During its first decade Silver End - largely a village of young people - was cited as the healthiest village in England, with the lowest death rate and the highest birth rate. The first baby born in the village was christened Valentine George after his godfather Valentine Crittall. The community exuded self-confidence during these early years, everything was a success story and a cause for celebration from the opening of the thatched Tea-Shop and handing over of tennis courts from the ‘Guv'nor’ to the people of the village to the continuing and increasing productivity of the village factory. Crittall influence was everywhere and members of the ‘Guv'nor's’ family enthusiastically took over village leadership in matters of welfare, housing and education, as well as sports and social activities.

Silver End was a success story. For a few years it attracted press attention for its social innovation - this was the "Metal Window Kingdom of Happiness" , "The City of 2000 AD" Its events featured in the national press.

However, world-wide depression at the start of the thirties was to cut short Silver End's "high summer". From 1931 redundancies and short time working became a reality in the Utopian village. The Crittall Building Society was wound up and plans for a further 200 houses, a hospital and swimming pool were scrapped. Many concerns - the farms, hotel, transport and stores were sold off. Crittall involvement in the village continued, however, perhaps reaching a high point during the Second World War. Bruce Stait's recent book details the deep involvement in the village war effort of members of the Crittall family. When the war was over there was time again to start remembering and to commemorate the special history of the village. When gardens were designed in memory of the "Guv'nor" and his wife after the war by his son WF "Pink" Crittall workers gave their labour free to provide decorative gates "in gratitude".
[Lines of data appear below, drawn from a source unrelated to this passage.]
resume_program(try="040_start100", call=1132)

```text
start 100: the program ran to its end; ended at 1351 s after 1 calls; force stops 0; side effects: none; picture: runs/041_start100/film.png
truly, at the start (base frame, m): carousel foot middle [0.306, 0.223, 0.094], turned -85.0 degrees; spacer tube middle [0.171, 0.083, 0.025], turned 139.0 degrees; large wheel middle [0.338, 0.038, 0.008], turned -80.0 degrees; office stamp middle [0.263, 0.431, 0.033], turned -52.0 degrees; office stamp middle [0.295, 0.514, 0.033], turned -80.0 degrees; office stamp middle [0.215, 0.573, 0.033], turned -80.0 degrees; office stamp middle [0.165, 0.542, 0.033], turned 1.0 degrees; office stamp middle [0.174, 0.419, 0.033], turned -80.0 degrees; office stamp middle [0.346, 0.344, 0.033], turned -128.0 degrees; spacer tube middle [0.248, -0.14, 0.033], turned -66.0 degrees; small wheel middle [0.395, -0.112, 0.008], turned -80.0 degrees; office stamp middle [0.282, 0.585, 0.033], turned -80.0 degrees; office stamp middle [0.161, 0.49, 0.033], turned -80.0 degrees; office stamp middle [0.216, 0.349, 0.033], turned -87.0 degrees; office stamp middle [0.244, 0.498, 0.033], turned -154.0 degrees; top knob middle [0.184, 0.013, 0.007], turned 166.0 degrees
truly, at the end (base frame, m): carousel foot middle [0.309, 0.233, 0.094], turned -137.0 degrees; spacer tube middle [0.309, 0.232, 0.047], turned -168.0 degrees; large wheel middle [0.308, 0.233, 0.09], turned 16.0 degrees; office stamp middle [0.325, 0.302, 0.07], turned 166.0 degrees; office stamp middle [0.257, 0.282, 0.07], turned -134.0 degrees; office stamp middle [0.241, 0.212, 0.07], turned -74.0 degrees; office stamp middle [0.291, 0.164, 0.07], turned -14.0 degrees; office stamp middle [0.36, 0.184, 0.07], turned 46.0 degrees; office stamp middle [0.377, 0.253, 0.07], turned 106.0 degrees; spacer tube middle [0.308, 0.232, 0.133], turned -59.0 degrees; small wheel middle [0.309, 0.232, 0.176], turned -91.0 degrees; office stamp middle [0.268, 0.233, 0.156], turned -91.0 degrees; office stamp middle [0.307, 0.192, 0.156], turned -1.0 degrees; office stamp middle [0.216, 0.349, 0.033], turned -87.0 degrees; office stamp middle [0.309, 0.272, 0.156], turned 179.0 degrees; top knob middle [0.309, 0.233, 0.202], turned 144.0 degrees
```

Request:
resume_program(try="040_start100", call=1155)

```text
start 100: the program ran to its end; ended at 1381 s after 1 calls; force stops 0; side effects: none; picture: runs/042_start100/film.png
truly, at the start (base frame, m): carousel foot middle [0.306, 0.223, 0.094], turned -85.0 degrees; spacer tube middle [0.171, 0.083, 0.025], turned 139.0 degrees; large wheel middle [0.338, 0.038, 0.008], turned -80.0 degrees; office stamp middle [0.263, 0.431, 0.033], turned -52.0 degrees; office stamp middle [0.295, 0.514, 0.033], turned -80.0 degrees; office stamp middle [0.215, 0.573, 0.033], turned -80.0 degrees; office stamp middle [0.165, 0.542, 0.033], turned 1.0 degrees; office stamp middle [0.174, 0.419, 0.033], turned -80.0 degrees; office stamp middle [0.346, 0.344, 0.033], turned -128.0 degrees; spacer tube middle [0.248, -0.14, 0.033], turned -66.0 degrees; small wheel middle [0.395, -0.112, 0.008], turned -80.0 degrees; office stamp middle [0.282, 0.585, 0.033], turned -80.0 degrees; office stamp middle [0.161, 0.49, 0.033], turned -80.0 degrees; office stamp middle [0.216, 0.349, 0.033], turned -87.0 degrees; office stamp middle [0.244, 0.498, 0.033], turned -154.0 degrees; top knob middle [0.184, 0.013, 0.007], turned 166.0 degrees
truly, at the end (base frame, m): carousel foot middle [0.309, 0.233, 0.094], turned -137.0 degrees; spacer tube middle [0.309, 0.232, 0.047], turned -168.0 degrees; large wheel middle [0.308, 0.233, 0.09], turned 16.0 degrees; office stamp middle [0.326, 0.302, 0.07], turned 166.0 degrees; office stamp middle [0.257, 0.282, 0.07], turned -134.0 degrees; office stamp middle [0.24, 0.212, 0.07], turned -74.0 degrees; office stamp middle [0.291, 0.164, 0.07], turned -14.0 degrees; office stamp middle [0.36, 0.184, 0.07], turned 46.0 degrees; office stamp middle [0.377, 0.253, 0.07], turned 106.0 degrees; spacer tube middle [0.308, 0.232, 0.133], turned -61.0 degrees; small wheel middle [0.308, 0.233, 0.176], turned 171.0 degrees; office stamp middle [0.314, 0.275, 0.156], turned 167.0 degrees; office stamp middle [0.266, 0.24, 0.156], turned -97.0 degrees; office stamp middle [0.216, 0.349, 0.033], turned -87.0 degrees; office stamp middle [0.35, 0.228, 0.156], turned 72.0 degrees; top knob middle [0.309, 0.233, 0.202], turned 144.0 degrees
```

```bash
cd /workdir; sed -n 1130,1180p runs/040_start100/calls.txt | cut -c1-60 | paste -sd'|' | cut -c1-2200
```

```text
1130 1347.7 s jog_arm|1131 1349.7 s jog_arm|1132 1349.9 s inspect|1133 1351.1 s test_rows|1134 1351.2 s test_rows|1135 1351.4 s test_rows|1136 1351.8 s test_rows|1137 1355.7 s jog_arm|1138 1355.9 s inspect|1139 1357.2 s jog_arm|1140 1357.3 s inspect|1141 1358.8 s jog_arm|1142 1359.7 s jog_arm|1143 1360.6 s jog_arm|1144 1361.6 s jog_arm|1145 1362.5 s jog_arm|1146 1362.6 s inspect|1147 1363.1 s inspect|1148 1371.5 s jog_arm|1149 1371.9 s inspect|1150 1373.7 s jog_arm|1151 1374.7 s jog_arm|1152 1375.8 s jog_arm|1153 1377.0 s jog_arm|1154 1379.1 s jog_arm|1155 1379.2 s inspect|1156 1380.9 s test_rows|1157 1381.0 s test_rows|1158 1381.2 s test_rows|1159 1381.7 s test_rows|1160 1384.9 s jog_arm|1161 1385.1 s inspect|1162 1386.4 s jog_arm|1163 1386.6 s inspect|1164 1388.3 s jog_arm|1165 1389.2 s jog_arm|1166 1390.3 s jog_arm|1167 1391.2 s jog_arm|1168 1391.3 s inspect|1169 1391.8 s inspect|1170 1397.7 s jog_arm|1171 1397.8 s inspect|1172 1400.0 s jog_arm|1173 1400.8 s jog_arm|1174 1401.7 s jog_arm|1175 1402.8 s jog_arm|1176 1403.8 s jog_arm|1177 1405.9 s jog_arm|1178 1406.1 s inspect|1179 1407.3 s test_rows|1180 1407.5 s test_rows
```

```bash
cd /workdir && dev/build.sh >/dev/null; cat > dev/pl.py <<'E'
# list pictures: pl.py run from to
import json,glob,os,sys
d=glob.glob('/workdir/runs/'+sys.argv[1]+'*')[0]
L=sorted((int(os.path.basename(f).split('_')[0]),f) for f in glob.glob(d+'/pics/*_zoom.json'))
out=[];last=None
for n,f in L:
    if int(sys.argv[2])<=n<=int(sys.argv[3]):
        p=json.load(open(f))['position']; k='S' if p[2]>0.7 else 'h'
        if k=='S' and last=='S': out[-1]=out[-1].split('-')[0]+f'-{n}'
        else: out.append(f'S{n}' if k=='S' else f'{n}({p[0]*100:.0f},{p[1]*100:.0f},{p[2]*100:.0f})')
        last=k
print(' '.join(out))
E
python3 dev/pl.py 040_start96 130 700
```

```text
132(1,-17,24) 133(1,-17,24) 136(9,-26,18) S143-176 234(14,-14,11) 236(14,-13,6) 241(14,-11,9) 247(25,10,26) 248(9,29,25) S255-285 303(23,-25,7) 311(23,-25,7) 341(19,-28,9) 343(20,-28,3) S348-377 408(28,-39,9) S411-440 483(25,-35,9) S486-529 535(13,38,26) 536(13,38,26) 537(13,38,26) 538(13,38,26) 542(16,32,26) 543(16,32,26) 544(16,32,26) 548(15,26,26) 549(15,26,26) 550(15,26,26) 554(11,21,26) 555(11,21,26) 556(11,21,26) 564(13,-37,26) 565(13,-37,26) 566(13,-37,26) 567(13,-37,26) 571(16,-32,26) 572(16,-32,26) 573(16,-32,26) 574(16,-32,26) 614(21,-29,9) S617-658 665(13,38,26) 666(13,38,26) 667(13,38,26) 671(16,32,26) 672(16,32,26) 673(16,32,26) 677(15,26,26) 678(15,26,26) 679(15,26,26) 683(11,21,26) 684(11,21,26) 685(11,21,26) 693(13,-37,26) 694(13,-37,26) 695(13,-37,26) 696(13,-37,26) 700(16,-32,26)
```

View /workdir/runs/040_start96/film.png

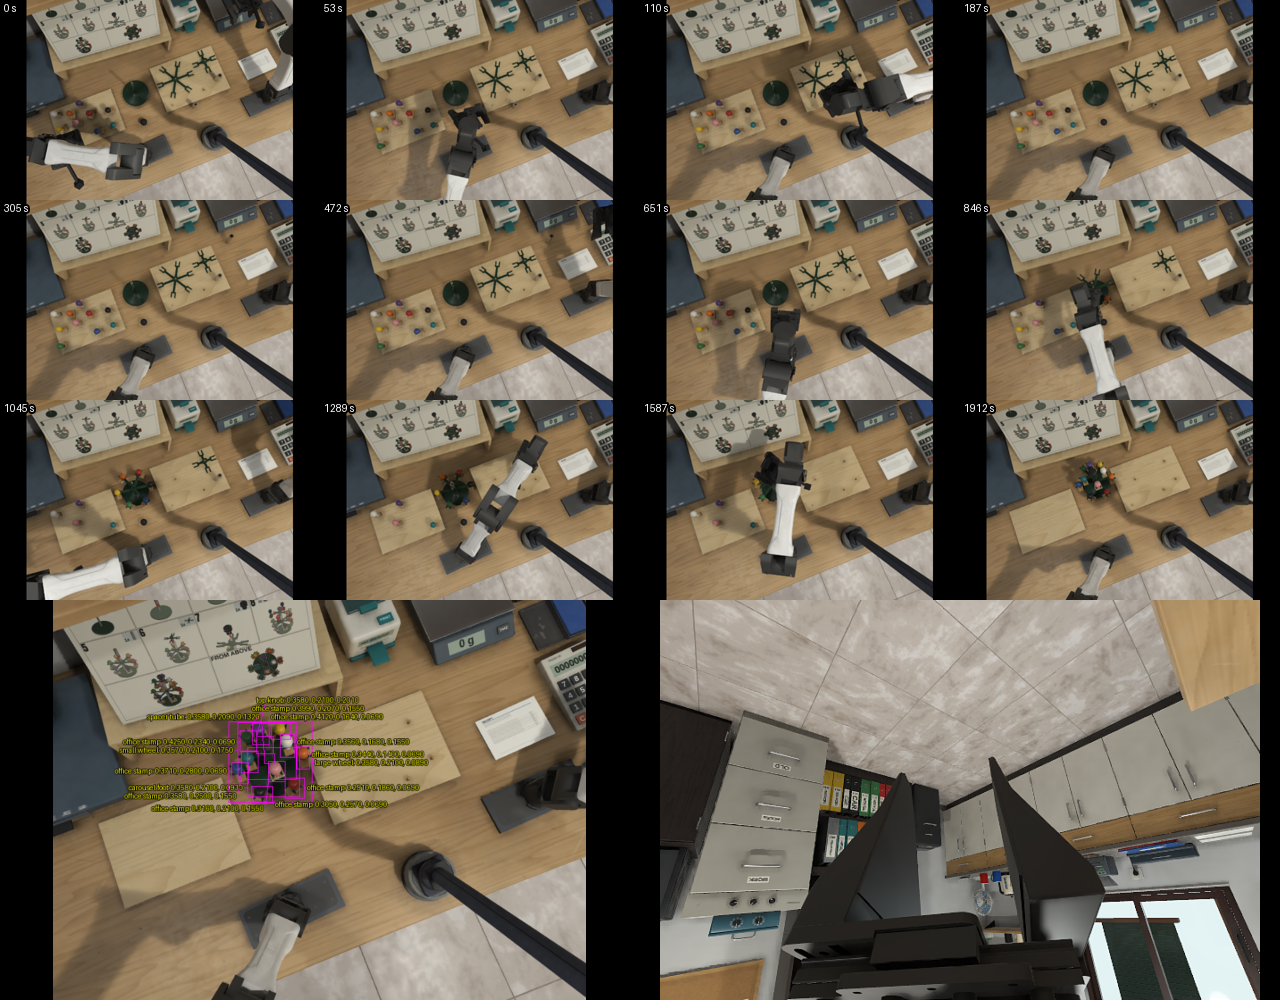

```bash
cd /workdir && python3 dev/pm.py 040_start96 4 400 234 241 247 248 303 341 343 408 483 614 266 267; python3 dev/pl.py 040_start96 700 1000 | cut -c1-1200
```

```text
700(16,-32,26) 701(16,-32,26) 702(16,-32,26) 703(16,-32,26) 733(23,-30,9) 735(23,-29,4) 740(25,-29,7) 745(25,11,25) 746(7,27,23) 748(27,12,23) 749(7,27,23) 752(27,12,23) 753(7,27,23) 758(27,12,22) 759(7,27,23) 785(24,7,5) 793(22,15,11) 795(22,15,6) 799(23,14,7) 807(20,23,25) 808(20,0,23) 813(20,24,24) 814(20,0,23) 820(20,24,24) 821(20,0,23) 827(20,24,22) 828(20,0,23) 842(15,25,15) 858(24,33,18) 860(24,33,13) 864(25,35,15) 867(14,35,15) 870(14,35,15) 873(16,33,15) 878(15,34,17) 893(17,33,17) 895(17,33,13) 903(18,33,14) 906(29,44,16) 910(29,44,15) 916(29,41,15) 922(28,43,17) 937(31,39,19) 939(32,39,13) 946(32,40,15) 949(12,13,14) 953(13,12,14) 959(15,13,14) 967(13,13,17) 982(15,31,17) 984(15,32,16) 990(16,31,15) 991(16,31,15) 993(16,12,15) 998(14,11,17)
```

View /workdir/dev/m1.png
By the end of the 1960s the Crittall company was taken over and Silver End given up - its houses taken over by the local authority. New homes now encircle and out number the old and only Preservation orders and village pride has saved Silver End from being modernised into anonymity. The factory is owned by another company and the Crittall name - once a world-wide concern - is now back where it started and much reduced in scale, in Braintree. The "Sixty-Five Club", where retired workers could still put in a day or so a week - keeping them involved and preventing the wastage of their skills - has until recently been a local geology museum and now stands empty. Members of the Crittall family have long since left their village homes. However, the sense of community and history in Silver End remains remarkable. The community's sense of itself has outlived and outgrown its original purpose as a company village. Silver End people still feel that they are part of a community, that their identity is a special one and that they have a history that is worth remembering and celebrating. It is this special sense of community and history that is a still enduring legacy - 70 years after the inception of the village, 60 years after the death of the "Guv'nor" and 30 years after the loss of the Crittall company.